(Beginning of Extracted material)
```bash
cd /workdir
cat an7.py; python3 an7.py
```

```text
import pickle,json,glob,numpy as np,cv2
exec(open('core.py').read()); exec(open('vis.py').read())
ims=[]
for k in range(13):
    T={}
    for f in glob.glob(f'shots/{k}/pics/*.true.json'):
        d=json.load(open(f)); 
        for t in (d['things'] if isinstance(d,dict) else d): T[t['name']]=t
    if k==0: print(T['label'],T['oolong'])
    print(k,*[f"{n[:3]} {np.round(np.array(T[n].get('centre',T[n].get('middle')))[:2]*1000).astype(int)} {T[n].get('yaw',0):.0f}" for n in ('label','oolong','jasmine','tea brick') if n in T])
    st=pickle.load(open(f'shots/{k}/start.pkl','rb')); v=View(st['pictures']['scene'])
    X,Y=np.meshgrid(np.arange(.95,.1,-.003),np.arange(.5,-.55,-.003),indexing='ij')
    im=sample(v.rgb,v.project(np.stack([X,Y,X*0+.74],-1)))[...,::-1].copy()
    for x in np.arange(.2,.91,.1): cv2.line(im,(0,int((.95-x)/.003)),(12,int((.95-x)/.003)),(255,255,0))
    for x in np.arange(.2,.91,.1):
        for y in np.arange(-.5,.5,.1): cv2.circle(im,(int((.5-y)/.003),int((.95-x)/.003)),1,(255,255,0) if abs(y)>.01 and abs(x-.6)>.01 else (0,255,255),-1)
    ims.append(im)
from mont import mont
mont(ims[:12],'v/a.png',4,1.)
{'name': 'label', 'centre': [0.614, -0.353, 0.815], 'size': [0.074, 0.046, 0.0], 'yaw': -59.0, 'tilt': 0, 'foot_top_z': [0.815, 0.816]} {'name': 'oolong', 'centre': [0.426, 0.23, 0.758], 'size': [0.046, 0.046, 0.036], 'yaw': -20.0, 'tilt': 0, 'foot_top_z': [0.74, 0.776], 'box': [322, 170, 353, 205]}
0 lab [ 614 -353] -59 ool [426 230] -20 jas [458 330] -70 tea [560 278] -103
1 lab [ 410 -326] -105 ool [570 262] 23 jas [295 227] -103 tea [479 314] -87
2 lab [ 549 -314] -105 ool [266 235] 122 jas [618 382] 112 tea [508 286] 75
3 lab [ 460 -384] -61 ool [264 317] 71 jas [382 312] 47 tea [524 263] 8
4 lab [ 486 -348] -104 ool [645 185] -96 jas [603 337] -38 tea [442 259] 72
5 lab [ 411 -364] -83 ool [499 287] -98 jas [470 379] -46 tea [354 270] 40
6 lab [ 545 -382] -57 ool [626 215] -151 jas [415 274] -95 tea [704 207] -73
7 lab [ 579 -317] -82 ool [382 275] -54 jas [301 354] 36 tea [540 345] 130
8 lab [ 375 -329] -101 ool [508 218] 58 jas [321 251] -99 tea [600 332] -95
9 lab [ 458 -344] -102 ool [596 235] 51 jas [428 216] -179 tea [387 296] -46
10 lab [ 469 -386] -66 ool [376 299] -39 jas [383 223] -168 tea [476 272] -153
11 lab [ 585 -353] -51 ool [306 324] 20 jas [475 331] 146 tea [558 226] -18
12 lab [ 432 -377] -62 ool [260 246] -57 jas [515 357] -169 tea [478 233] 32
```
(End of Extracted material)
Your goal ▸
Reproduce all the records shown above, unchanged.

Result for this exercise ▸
```bash
cd /workdir
cat an7.py; python3 an7.py
```

```text
import pickle,json,glob,numpy as np,cv2
exec(open('core.py').read()); exec(open('vis.py').read())
ims=[]
for k in range(13):
    T={}
    for f in glob.glob(f'shots/{k}/pics/*.true.json'):
        d=json.load(open(f)); 
        for t in (d['things'] if isinstance(d,dict) else d): T[t['name']]=t
    if k==0: print(T['label'],T['oolong'])
    print(k,*[f"{n[:3]} {np.round(np.array(T[n].get('centre',T[n].get('middle')))[:2]*1000).astype(int)} {T[n].get('yaw',0):.0f}" for n in ('label','oolong','jasmine','tea brick') if n in T])
    st=pickle.load(open(f'shots/{k}/start.pkl','rb')); v=View(st['pictures']['scene'])
    X,Y=np.meshgrid(np.arange(.95,.1,-.003),np.arange(.5,-.55,-.003),indexing='ij')
    im=sample(v.rgb,v.project(np.stack([X,Y,X*0+.74],-1)))[...,::-1].copy()
    for x in np.arange(.2,.91,.1): cv2.line(im,(0,int((.95-x)/.003)),(12,int((.95-x)/.003)),(255,255,0))
    for x in np.arange(.2,.91,.1):
        for y in np.arange(-.5,.5,.1): cv2.circle(im,(int((.5-y)/.003),int((.95-x)/.003)),1,(255,255,0) if abs(y)>.01 and abs(x-.6)>.01 else (0,255,255),-1)
    ims.append(im)
from mont import mont
mont(ims[:12],'v/a.png',4,1.)
{'name': 'label', 'centre': [0.614, -0.353, 0.815], 'size': [0.074, 0.046, 0.0], 'yaw': -59.0, 'tilt': 0, 'foot_top_z': [0.815, 0.816]} {'name': 'oolong', 'centre': [0.426, 0.23, 0.758], 'size': [0.046, 0.046, 0.036], 'yaw': -20.0, 'tilt': 0, 'foot_top_z': [0.74, 0.776], 'box': [322, 170, 353, 205]}
0 lab [ 614 -353] -59 ool [426 230] -20 jas [458 330] -70 tea [560 278] -103
1 lab [ 410 -326] -105 ool [570 262] 23 jas [295 227] -103 tea [479 314] -87
2 lab [ 549 -314] -105 ool [266 235] 122 jas [618 382] 112 tea [508 286] 75
3 lab [ 460 -384] -61 ool [264 317] 71 jas [382 312] 47 tea [524 263] 8
4 lab [ 486 -348] -104 ool [645 185] -96 jas [603 337] -38 tea [442 259] 72
5 lab [ 411 -364] -83 ool [499 287] -98 jas [470 379] -46 tea [354 270] 40
6 lab [ 545 -382] -57 ool [626 215] -151 jas [415 274] -95 tea [704 207] -73
7 lab [ 579 -317] -82 ool [382 275] -54 jas [301 354] 36 tea [540 345] 130
8 lab [ 375 -329] -101 ool [508 218] 58 jas [321 251] -99 tea [600 332] -95
9 lab [ 458 -344] -102 ool [596 235] 51 jas [428 216] -179 tea [387 296] -46
10 lab [ 469 -386] -66 ool [376 299] -39 jas [383 223] -168 tea [476 272] -153
11 lab [ 585 -353] -51 ool [306 324] 20 jas [475 331] 146 tea [558 226] -18
12 lab [ 432 -377] -62 ool [260 246] -57 jas [515 357] -169 tea [478 233] 32
```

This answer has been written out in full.